31. The Maltese Falcon (1941)

A private detective takes on a case that involves him with three eccentric criminals, a gorgeous liar, and their quest for a priceless statuette.

I wonder if John Huston had any idea how much of a classic his directorial debut would be? The Maltese Falcon stars Humphrey Bogart as Private Investigator Sam Spade, Mary Astor as the femme fatale Brigid O’Shaughnessy, Gladys George as Iva Archer, Peter Lorre as Joel Cairo and Sydney Greenstreet as Kasper Gutman. Written by John Huston, based off the book by Dashiell Hammett, the film follows Sam Spade as he quickly becomes involved with three criminals, and their search for the Maltese Falcon, a treasure worth more than we could imagine. 

I think the thing I love most about this film is that the characters are chasing an uncatchable item. It’s that whole line “The, uh, stuff that dreams are made of”; they’re chasing a dream. That’s it. They’re chasing something that may very well no longer exist. But, they’re so blinded by the possibility of finding the Falcon, that they never stop to consider that maybe there’s nothing left to catch. It’s the constant search for something more. 
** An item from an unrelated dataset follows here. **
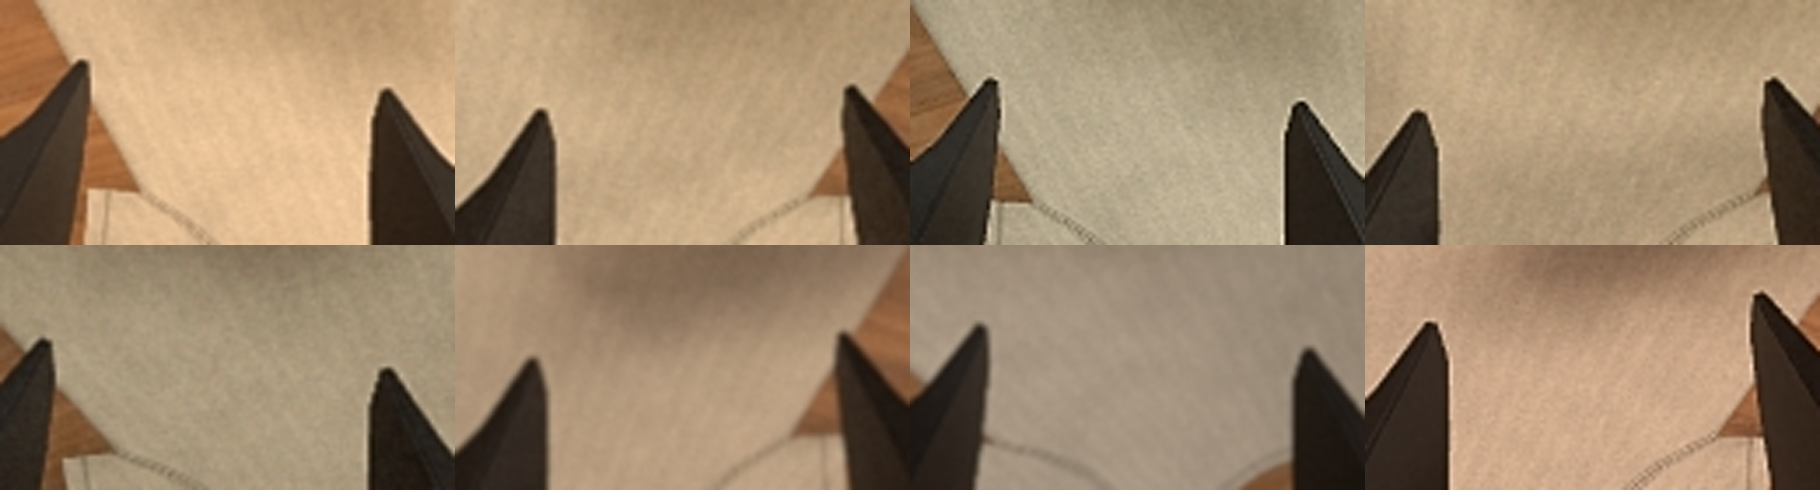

The Maltese Falcon is nearly everything that a Film Noir should be, in my opinion. You have the Femme Fatale, you have homosexual subcontext, you have the characters chasing an uncatchable dream. The only thing this film lacks is narration and a score that plays up on the sinister nature of what is unfolding on the screen. John Huston’s The Maltese Falcon will surely remain on the AFI list for years to come.